Our study has several limitations. First, these data were collected more than 20 years ago; however, this is the only nationally representative US study with ultrasonography data available to determine the prevalence of this condition in the general population by key sociodemographic characteristics. In addition, the correlates of NAFLD found in our study should remain consistent. Although the overall sensitivity and specificity of ultrasonography compared with biopsy are approximately 85% and 94%, respectively, ultrasonography is relatively insensitive to smaller amounts of hepatic steatosis. In addition, ultrasonography cannot detect inflammation and fibrosis, which are hallmarks of more advanced stages of NAFLD. In the absence of a standard definition, we defined NAFLD by excluding people with hepatic steatosis in the presence of elevated alcohol intake or the use of antiretroviral medications, which were factors significantly associated with ultrasonography-detected hepatic steatosis. Our study was cross-sectional and therefore has some limitations and biases inherent to the design; we cannot establish causality or temporality between the risk factors studied and NAFLD. We describe the correlates of prevalent disease that may well be different from the correlates of incident cases. In addition, some selection bias may also be present because individuals with more severe forms of disease may have been less likely to participate in NHANES III; however, this bias would result in the underestimation of the observed association between the risk factors and NAFLD.

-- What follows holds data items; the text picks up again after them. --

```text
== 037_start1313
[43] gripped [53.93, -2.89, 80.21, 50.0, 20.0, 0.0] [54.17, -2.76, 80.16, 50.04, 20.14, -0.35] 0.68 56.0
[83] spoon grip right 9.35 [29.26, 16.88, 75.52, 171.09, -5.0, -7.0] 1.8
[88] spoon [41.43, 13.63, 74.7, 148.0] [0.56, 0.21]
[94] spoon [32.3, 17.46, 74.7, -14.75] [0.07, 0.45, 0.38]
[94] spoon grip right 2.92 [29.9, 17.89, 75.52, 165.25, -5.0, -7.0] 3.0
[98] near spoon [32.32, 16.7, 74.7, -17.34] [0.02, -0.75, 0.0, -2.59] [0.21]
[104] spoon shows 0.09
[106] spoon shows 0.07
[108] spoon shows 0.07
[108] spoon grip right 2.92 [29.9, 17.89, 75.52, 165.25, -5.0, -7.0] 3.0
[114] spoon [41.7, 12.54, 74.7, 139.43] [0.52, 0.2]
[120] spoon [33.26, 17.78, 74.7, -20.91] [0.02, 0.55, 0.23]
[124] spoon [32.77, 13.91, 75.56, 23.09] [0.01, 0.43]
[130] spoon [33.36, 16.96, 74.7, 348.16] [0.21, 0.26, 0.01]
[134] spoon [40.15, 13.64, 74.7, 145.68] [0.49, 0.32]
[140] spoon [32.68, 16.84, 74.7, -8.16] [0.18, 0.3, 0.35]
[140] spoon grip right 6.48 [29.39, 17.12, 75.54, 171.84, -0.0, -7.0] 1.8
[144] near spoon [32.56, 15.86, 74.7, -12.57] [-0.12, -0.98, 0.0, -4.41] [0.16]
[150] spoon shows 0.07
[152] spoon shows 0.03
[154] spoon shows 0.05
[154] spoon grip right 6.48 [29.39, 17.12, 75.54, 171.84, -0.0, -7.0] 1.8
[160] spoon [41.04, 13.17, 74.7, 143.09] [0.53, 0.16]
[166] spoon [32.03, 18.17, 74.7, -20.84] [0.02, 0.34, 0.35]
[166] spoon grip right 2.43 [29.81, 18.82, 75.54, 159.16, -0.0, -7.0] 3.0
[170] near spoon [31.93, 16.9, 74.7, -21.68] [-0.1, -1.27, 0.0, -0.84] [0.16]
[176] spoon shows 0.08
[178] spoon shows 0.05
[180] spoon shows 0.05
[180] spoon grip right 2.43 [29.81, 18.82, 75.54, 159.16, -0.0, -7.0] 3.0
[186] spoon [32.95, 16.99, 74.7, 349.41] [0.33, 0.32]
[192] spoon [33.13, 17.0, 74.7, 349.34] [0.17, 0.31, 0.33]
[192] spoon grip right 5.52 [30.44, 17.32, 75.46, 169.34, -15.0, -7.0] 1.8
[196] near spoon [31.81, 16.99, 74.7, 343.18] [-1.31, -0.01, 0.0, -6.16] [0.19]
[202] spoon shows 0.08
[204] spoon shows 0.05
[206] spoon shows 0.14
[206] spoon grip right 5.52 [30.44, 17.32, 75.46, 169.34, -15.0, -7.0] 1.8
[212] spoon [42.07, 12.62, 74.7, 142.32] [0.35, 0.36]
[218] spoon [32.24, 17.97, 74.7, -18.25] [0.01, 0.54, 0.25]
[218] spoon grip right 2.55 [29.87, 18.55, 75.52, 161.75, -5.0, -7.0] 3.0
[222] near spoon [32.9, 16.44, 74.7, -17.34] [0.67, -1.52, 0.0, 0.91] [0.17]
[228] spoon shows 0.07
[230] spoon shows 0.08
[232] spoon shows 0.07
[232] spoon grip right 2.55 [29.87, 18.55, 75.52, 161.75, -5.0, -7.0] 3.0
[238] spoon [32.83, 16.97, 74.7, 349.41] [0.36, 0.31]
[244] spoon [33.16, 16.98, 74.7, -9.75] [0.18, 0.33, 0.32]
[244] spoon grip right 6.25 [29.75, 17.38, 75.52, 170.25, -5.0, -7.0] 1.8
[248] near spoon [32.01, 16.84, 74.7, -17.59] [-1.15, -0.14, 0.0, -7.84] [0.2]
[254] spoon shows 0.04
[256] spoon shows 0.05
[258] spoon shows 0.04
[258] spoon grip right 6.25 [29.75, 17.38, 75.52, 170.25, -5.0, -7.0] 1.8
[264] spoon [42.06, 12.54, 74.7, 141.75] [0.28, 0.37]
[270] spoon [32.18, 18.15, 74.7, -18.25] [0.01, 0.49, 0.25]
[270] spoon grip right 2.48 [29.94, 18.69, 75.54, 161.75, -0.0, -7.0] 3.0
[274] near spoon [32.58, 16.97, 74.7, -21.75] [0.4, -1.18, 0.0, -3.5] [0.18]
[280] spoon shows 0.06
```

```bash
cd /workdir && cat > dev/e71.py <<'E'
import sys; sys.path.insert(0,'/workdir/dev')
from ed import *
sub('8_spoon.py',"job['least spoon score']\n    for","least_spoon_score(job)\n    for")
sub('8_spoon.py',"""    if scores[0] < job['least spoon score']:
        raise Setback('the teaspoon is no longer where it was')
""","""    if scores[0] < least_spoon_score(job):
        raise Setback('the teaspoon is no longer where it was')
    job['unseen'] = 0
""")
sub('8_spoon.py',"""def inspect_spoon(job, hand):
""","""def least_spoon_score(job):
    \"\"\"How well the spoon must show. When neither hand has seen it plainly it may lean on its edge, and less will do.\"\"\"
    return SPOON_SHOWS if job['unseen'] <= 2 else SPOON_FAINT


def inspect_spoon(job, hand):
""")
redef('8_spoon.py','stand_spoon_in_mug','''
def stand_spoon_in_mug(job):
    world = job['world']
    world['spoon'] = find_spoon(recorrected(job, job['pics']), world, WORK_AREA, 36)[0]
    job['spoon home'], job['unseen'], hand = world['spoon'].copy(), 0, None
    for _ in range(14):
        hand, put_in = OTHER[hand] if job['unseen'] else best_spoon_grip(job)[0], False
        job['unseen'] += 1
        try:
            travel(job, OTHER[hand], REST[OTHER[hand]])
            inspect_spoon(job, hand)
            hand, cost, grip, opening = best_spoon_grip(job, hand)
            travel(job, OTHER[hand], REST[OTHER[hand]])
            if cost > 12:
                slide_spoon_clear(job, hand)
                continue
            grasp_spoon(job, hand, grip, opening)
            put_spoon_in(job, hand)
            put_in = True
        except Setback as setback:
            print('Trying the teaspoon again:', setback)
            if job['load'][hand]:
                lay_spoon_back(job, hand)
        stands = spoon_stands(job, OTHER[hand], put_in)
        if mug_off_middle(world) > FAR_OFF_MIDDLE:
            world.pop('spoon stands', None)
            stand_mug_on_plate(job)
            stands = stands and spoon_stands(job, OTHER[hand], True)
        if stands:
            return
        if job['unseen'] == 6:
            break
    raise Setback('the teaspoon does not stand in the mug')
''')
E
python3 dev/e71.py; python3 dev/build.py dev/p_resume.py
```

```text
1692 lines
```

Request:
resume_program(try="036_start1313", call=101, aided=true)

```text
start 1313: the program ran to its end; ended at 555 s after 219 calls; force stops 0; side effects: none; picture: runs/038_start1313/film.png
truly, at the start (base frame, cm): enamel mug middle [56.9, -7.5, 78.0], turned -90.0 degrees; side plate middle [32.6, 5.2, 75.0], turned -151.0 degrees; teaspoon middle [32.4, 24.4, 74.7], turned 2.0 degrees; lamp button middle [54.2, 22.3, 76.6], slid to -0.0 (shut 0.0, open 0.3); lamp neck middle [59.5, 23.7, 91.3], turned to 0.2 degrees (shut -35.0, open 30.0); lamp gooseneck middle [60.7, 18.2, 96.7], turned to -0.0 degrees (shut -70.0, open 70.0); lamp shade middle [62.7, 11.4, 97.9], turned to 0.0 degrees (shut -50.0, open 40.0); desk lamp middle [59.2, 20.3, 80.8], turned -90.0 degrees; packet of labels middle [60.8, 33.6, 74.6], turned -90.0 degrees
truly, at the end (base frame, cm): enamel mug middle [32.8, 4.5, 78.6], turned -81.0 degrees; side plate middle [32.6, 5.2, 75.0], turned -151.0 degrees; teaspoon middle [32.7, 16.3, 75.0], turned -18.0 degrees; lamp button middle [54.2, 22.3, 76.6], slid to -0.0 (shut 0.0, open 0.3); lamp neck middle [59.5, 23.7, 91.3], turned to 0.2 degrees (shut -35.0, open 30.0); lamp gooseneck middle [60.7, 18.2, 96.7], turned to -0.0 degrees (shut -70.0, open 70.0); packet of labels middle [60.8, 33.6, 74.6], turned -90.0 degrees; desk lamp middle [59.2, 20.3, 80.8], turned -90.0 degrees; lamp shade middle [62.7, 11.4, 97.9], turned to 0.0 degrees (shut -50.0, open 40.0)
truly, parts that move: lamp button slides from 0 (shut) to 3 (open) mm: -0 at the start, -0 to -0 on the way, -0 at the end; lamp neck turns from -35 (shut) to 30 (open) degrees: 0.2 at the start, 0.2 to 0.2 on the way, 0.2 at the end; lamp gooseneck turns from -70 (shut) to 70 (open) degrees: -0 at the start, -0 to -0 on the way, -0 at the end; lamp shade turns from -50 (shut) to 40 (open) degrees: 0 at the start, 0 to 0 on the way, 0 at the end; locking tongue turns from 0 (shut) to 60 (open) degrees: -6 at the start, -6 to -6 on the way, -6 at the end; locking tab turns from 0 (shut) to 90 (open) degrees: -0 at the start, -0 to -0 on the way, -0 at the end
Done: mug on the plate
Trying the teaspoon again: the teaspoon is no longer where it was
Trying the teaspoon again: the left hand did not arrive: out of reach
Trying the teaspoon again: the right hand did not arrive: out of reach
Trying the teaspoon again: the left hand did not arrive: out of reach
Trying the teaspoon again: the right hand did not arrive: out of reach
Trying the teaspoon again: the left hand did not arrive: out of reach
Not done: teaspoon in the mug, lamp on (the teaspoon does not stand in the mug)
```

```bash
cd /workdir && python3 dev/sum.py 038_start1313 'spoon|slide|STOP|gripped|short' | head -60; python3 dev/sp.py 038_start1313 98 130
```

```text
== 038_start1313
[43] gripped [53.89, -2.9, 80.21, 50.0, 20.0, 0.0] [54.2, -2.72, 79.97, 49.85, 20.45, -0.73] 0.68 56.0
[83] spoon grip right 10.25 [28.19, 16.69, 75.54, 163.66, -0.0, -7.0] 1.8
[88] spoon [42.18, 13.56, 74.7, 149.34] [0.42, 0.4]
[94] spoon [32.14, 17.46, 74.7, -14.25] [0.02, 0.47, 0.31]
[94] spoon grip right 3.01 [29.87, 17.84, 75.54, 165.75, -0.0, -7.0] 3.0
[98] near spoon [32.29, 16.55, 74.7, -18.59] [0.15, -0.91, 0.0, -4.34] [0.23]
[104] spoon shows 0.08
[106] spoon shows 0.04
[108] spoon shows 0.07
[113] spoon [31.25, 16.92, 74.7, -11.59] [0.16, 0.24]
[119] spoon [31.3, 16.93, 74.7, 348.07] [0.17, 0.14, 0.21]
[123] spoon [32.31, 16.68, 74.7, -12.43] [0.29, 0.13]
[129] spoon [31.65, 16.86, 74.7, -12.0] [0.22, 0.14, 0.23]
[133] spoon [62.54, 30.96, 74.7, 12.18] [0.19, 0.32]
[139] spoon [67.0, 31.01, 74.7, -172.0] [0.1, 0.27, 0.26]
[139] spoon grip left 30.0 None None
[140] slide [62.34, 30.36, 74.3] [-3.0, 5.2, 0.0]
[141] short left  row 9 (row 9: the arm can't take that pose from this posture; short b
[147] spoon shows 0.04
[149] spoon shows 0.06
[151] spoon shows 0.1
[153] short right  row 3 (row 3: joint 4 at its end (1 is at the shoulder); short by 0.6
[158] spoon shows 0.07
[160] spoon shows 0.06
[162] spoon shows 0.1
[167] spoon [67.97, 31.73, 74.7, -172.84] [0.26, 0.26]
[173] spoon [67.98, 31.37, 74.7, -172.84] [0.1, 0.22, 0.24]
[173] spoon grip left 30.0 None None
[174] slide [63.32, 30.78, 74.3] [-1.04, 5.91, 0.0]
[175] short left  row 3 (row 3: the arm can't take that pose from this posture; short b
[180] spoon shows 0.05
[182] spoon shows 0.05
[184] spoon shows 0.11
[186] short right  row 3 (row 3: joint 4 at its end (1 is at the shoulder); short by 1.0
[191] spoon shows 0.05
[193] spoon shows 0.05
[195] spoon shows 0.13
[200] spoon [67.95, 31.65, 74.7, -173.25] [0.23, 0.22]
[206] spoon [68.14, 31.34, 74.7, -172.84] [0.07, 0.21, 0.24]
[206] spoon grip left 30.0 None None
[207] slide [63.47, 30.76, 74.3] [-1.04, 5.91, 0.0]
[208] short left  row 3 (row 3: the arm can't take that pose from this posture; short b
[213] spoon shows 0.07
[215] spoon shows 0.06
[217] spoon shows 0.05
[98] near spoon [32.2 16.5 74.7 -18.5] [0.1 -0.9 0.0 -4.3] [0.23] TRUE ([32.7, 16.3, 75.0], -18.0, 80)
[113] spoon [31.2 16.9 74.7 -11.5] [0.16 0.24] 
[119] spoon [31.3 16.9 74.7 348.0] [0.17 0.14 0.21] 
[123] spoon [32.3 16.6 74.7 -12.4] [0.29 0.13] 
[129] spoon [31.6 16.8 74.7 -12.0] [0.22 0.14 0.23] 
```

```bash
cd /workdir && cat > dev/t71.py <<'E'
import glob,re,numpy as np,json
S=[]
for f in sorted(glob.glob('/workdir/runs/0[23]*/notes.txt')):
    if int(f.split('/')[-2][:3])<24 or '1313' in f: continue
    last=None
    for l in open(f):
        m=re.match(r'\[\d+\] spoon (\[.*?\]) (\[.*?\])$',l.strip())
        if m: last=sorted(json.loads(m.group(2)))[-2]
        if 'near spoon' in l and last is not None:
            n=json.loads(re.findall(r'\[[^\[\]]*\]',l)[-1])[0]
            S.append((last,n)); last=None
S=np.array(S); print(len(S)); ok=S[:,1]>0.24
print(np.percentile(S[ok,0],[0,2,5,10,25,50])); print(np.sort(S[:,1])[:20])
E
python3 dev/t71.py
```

In conclusion, in 1988–1994 in the United States, the prevalence of NAFLD was already very high (19%). Furthermore, NAFLD disproportionally affects Mexican Americans, older adults, and people with diabetes and obesity. The aging of the population, along with the increasing prevalence of diabetes and obesity, is expected to contribute to an increase in the prevalence of these conditions and in the overall burden of liver disease in the United States. Randomized clinical trials have shown promising results by using lifestyle modification, vitamin E and pioglitazone, and rosiglitazone, but there is no US Food and Drug Administration–approved drug for treating NAFLD. More research is needed to develop effective treatment options for people with NAFLD. In addition, given the prevalence of this condition, the development of improved assessment tools that can detect and stage NAFLD among the general population would be beneficial for future research.